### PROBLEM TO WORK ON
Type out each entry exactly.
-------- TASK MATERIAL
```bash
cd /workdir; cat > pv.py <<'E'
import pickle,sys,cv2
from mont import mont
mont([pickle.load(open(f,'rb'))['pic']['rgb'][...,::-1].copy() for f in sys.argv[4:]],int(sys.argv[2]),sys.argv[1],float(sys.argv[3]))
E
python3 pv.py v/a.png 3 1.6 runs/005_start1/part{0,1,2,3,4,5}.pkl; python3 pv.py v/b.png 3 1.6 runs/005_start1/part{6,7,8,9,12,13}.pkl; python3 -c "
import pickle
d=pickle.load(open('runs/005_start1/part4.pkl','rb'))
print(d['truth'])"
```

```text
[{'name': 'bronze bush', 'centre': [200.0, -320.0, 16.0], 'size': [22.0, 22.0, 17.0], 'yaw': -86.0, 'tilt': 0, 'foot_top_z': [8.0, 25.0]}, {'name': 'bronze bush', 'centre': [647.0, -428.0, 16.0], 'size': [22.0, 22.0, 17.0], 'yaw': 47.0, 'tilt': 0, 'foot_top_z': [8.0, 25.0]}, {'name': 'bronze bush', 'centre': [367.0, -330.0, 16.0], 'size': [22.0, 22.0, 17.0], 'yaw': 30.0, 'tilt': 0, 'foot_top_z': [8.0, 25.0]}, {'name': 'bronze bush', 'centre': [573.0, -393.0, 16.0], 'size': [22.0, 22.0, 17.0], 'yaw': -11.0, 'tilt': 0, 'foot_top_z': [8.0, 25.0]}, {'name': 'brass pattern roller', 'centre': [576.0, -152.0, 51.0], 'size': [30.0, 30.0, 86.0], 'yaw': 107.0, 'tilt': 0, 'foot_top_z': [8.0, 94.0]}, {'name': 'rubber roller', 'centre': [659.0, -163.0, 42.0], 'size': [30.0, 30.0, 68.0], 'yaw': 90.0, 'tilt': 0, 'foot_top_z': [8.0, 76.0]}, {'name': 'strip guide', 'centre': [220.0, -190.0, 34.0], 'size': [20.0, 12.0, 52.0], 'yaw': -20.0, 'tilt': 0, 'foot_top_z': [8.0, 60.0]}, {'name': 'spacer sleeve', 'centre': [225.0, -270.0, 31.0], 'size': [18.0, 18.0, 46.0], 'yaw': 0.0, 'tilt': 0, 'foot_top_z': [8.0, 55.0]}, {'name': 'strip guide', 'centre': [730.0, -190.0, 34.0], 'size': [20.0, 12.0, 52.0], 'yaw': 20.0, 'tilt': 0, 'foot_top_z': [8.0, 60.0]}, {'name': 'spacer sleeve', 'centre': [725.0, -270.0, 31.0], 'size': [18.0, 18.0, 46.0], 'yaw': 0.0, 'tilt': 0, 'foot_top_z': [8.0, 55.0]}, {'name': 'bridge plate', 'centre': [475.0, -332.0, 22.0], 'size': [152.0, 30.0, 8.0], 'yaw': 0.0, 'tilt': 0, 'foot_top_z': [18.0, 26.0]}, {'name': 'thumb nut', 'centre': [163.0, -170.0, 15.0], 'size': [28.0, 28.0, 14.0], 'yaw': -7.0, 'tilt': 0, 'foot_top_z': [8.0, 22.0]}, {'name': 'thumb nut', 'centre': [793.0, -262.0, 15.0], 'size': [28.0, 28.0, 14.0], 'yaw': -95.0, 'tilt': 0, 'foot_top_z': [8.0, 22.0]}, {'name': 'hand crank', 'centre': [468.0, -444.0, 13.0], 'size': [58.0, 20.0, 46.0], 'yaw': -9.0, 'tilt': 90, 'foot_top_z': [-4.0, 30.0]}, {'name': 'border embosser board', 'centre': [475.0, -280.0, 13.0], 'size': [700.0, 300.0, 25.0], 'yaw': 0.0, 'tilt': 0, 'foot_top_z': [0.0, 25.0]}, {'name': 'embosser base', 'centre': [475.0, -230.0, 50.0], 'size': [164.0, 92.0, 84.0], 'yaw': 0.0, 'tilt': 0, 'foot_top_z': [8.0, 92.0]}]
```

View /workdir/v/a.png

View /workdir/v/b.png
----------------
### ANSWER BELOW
```bash
cd /workdir; cat > pv.py <<'E'
import pickle,sys,cv2
from mont import mont
mont([pickle.load(open(f,'rb'))['pic']['rgb'][...,::-1].copy() for f in sys.argv[4:]],int(sys.argv[2]),sys.argv[1],float(sys.argv[3]))
E
python3 pv.py v/a.png 3 1.6 runs/005_start1/part{0,1,2,3,4,5}.pkl; python3 pv.py v/b.png 3 1.6 runs/005_start1/part{6,7,8,9,12,13}.pkl; python3 -c "
import pickle
d=pickle.load(open('runs/005_start1/part4.pkl','rb'))
print(d['truth'])"
```

```text
[{'name': 'bronze bush', 'centre': [200.0, -320.0, 16.0], 'size': [22.0, 22.0, 17.0], 'yaw': -86.0, 'tilt': 0, 'foot_top_z': [8.0, 25.0]}, {'name': 'bronze bush', 'centre': [647.0, -428.0, 16.0], 'size': [22.0, 22.0, 17.0], 'yaw': 47.0, 'tilt': 0, 'foot_top_z': [8.0, 25.0]}, {'name': 'bronze bush', 'centre': [367.0, -330.0, 16.0], 'size': [22.0, 22.0, 17.0], 'yaw': 30.0, 'tilt': 0, 'foot_top_z': [8.0, 25.0]}, {'name': 'bronze bush', 'centre': [573.0, -393.0, 16.0], 'size': [22.0, 22.0, 17.0], 'yaw': -11.0, 'tilt': 0, 'foot_top_z': [8.0, 25.0]}, {'name': 'brass pattern roller', 'centre': [576.0, -152.0, 51.0], 'size': [30.0, 30.0, 86.0], 'yaw': 107.0, 'tilt': 0, 'foot_top_z': [8.0, 94.0]}, {'name': 'rubber roller', 'centre': [659.0, -163.0, 42.0], 'size': [30.0, 30.0, 68.0], 'yaw': 90.0, 'tilt': 0, 'foot_top_z': [8.0, 76.0]}, {'name': 'strip guide', 'centre': [220.0, -190.0, 34.0], 'size': [20.0, 12.0, 52.0], 'yaw': -20.0, 'tilt': 0, 'foot_top_z': [8.0, 60.0]}, {'name': 'spacer sleeve', 'centre': [225.0, -270.0, 31.0], 'size': [18.0, 18.0, 46.0], 'yaw': 0.0, 'tilt': 0, 'foot_top_z': [8.0, 55.0]}, {'name': 'strip guide', 'centre': [730.0, -190.0, 34.0], 'size': [20.0, 12.0, 52.0], 'yaw': 20.0, 'tilt': 0, 'foot_top_z': [8.0, 60.0]}, {'name': 'spacer sleeve', 'centre': [725.0, -270.0, 31.0], 'size': [18.0, 18.0, 46.0], 'yaw': 0.0, 'tilt': 0, 'foot_top_z': [8.0, 55.0]}, {'name': 'bridge plate', 'centre': [475.0, -332.0, 22.0], 'size': [152.0, 30.0, 8.0], 'yaw': 0.0, 'tilt': 0, 'foot_top_z': [18.0, 26.0]}, {'name': 'thumb nut', 'centre': [163.0, -170.0, 15.0], 'size': [28.0, 28.0, 14.0], 'yaw': -7.0, 'tilt': 0, 'foot_top_z': [8.0, 22.0]}, {'name': 'thumb nut', 'centre': [793.0, -262.0, 15.0], 'size': [28.0, 28.0, 14.0], 'yaw': -95.0, 'tilt': 0, 'foot_top_z': [8.0, 22.0]}, {'name': 'hand crank', 'centre': [468.0, -444.0, 13.0], 'size': [58.0, 20.0, 46.0], 'yaw': -9.0, 'tilt': 90, 'foot_top_z': [-4.0, 30.0]}, {'name': 'border embosser board', 'centre': [475.0, -280.0, 13.0], 'size': [700.0, 300.0, 25.0], 'yaw': 0.0, 'tilt': 0, 'foot_top_z': [0.0, 25.0]}, {'name': 'embosser base', 'centre': [475.0, -230.0, 50.0], 'size': [164.0, 92.0, 84.0], 'yaw': 0.0, 'tilt': 0, 'foot_top_z': [8.0, 92.0]}]
```

View /workdir/v/a.png

View /workdir/v/b.png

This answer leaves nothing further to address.